Vorrei concludere questa breve recensione di un libro per certi aspetti non facilmente recensibile (è più facile leggerlo) parlando del fatto che mi ha colpito di più. C’è un’espressione, infatti, che ricorre spesso nei suoi scritti, ed anche in questo è spesso presente, ed è “gentilezza” che si riferisce al suo modo di vedere, concepire e parlare dell’incontro con l’altro, con il paziente.
Ed ecco la citazione finale, questa volta sua: “…. direi subito che non sia possibile fare Psichiatria se non ci si educa a nutrire la nostra vita di ascolto e di gentilezza, di saggezza e di tenerezza, e anche ad abdicare ad ogni forma di noncuranza e di indifferenza, di freddezza emotiva e di distratta lontananza, di disattenzione e di frivolezza.”

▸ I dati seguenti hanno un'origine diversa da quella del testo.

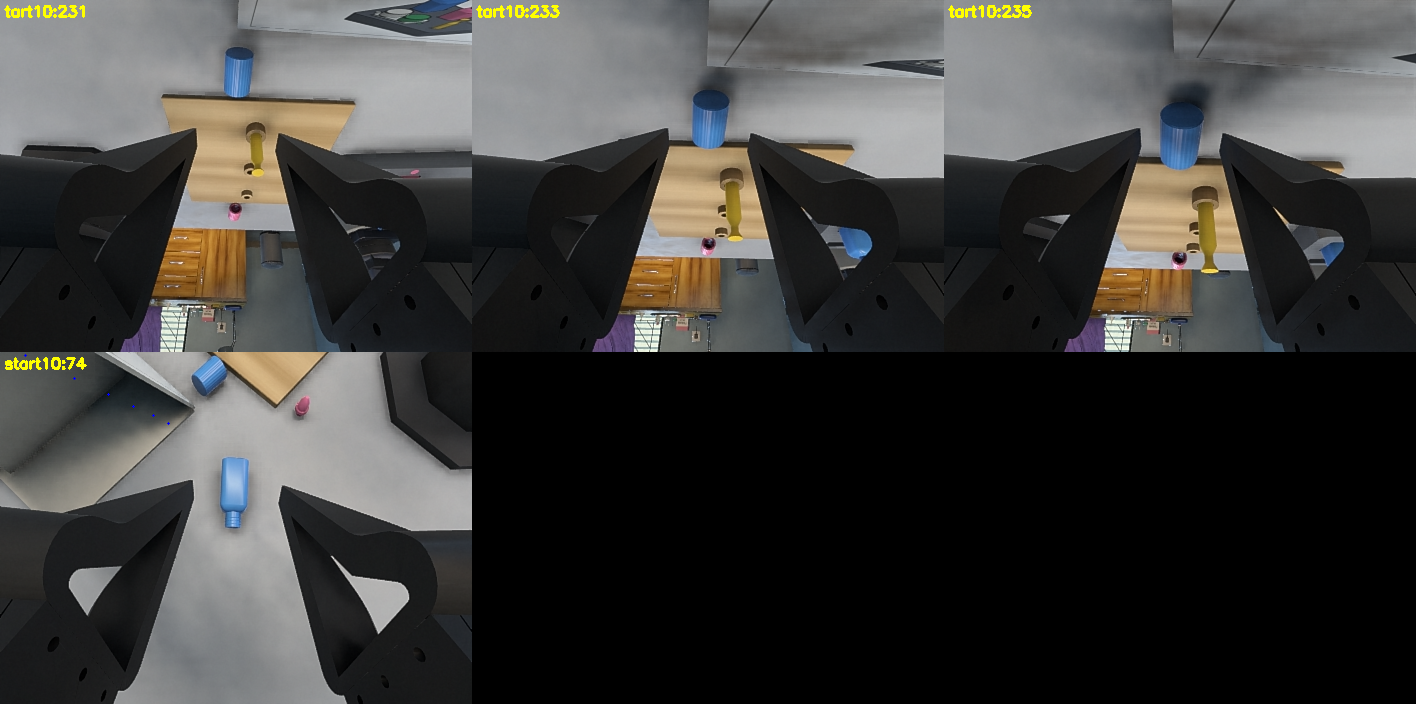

Mi chiedo quanti di noi, suoi colleghi, dopo aver letto queste parole, riescano a non arrossire (interiormente) e non si sentano spinti a riflettere autocriticamente sulla propria pratica, pensando ai tanti momenti in cui i requisiti che Borgna stabilisce a fondamento del nostro lavoro non ci sono stati, non siamo riusciti a mantenerli!